理事長インタビュー②

110th Anniversary

理事長に聞く!【第2弾】

今年も新年度がスタートしました。新入生や在校生・在学生・在園生の皆さんや保護者・関係者の皆さまへのメッセージとして理事長・学長である高橋暢雄先生にお話しをお伺いしました。

ーー新年度のスタートにあたり、武蔵野で頑張る全ての新入生や在籍する園児・生徒・学生の皆さんへのメッセージをお伺いしたいと思います。まずは理事長先生の新年度を迎えたお気持ちをお聞かせください。

高橋:毎年のことではありますが、「教員としてのお正月」でもありますので、身の引き締まる思いです。よく周囲から「教員をしていると若い」と言われるという話を聞きますが、生徒や学生は同じ人でも確実に成長していきますので、節目の新年度には教員側が新たに対応を変えて取り組まねばならない傾向があると思います。それが他のお仕事の方々よりも新鮮で若くいられる原因なのではないかと感じています。

ーーそれは興味深いですね。

高橋:ありがとうございます。逆に言えば、単に「知識さえ与えれば良い」とか「管理して問題が無ければ良い」というレベルで取り組んでいれば、生徒や学生の皆の成長や変化に対応出来なくなるとも考えることが出来ます。一見毎年同じ様に見える新年度のスタートではありますが、教員側の「覚悟」というか「プロとしての決意や意気込み」が問われるタイミングでもありますね。

ーーなるほど、その通りだと思います。さて、長らく続いたコロナ対応が緩和されることになりそうですが、その点はどの様に武蔵野は変わりますか?

高橋:このコロナ対応期間に、頑張ってくださった生徒・学生・園児の皆さんや関係者の皆さま、教職員の方々に感謝したいと思います。おかげさまで大きな問題も無く、武蔵野が乗り切れたのもおひとりおひとりの現場での対応に尽きると感じています。これから取り立てて変えることは無いとは思いますが、これまでより自由な活動が出来るからこそ、この期間のことを忘れてはいけないと思います。やはり、最大は「当たり前にならず感謝する」という心構えではないでしょうか。

ーー具体的にはどういうことでしょうか?

高橋:少し立ち止まって考えてみると、これまでの歴史を見て、社会全体の大きな問題に人々が巻き込まれるということは今回だけではありません。戦争や災害、時代の変化の中では、細かい記録に残らなくとも人々が「心の成長」をしていることがあると思います。しばらく経つと、それを知らないもしくは忘れた人々がまた繰り返してしまうと言われますが、それ以前に元に戻ると「当たり前」になってしまって、雰囲気が緩むことが大きいのではないでしょうか。ですから、コロナで失われていたものが取り戻されたことに「感謝」しないと、また違うものが来た時に慌ててしまうことになってしまいかねません。

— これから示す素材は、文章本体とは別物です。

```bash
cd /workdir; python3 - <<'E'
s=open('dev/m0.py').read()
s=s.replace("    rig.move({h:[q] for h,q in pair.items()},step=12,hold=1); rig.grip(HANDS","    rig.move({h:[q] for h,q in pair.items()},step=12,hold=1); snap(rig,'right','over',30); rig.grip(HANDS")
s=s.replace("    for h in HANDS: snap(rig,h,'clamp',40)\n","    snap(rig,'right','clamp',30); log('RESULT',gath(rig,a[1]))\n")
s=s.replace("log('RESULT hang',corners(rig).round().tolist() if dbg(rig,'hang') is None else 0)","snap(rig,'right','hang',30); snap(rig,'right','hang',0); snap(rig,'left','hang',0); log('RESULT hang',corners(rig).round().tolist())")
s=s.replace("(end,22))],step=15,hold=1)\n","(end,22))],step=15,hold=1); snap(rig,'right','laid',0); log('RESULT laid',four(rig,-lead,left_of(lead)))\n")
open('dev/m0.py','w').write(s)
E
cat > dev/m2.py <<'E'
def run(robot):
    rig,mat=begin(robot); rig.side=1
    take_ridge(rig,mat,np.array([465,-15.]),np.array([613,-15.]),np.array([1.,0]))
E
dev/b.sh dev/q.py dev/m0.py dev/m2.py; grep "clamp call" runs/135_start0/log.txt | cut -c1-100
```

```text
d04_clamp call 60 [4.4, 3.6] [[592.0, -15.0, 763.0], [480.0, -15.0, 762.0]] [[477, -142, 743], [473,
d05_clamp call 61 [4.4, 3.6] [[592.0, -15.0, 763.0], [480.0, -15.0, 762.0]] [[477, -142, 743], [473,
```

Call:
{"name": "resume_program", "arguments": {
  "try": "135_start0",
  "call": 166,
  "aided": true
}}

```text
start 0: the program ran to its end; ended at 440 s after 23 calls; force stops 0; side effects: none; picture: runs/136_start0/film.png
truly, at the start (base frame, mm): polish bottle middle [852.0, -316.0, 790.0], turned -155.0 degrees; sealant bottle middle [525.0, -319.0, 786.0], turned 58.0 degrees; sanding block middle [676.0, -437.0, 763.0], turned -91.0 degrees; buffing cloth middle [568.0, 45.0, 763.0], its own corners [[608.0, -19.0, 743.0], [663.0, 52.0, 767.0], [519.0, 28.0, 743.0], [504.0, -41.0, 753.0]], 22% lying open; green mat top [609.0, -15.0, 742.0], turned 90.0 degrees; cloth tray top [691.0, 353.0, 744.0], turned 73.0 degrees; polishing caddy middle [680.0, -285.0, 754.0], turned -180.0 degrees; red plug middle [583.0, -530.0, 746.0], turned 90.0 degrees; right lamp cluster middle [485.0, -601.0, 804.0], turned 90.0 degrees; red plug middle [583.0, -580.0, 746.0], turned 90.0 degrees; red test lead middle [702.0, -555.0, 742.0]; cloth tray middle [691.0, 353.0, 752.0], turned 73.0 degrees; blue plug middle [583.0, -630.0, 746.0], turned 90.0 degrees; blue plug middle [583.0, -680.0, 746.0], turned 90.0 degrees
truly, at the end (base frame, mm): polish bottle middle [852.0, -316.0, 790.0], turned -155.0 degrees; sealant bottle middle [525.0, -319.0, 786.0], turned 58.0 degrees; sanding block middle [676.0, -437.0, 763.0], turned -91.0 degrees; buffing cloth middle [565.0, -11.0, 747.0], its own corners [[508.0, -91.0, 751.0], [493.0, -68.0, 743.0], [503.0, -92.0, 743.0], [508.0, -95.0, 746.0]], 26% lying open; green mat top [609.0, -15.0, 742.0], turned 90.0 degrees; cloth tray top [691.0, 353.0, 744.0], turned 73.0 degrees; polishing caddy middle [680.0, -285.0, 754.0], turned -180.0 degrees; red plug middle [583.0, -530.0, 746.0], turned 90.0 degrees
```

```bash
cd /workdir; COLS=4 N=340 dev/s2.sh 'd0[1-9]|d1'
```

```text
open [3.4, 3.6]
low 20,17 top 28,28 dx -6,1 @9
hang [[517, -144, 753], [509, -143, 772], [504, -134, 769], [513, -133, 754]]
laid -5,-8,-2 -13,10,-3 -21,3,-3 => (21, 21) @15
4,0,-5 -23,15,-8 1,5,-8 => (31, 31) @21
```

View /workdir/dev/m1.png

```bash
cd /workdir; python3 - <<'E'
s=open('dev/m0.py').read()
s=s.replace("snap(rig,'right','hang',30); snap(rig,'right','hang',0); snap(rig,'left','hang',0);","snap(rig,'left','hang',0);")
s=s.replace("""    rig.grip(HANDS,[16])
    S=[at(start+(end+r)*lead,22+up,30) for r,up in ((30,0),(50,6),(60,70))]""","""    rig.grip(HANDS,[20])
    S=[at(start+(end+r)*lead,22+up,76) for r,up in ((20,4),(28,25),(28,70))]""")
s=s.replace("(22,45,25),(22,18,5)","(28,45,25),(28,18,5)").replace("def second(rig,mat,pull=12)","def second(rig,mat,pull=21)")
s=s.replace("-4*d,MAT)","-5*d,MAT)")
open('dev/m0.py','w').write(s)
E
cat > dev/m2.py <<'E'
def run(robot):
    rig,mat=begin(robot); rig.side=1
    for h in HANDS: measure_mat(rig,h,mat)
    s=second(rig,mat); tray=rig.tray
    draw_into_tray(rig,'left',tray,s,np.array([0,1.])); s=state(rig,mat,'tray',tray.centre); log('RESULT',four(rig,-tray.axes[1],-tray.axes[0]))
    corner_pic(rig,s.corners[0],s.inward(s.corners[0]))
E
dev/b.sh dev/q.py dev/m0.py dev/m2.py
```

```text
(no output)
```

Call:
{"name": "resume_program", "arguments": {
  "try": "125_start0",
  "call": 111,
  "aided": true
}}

ーー「感謝」が大切とはよく言いますが、思うよりも具体的な感謝が必要なのですね。

高橋:その通りだと思います。マザー・テレサさんが「感謝の反対は当たり前である」と仰有ったとされますが、ここで大切なことは、感謝とは起きてきたことだけに感謝するのではないということだと思います。良いことが起きたら感謝するけど、起きなければあるものは当たり前になってしまうというのでは、感謝の本質を理解していないということです。むしろ、今あることにどれだけ感謝出来るかが大切ということを教えてくれていると思います。

ーーなるほど。その意味ではコロナが緩和されたこれからが、感謝にとって大切なタイミングだと言うことですね。

高橋:はい、この新年度が始まるタイミングで、コロナ対策が緩和されることは大きな意味を持つと思います。新入生に限らず、新しい環境に一喜一憂するのではなく、もともとそこにある多くの有り難いことに感謝出来れば、もっと明るく前向きに日々に取り組めるのではないかと感じています。

ーー人間は時として「言われれば当たり前」のことに気がつかないことが多いですものね。

高橋:だからこそ、新年度という変化したタイミングに、頭の片隅でも良いので、この様なことを意識してもらえば、それは一生の財産にもなりますし、コロナということが単なる暗い思い出ではなく、この先に進むための必要なステップであったことに気がつかされるのではないでしょうか。
新年度という新しい環境は、人に負荷をかけてしまう面もありますが、そういう時こそこの様なことを思い出して、武蔵野という舞台を自分の為に活かしてもらいたいと考えています。

皆さん、新しいチャンスを掴んで、是非有意義で輝く学生生活の一年間にしてください。楽しみにしています。

ーーどうもありがとうございました。また改めてお話しをお聞かせください。

高橋:ありがとうございます。どうぞよろしくお願いいたします。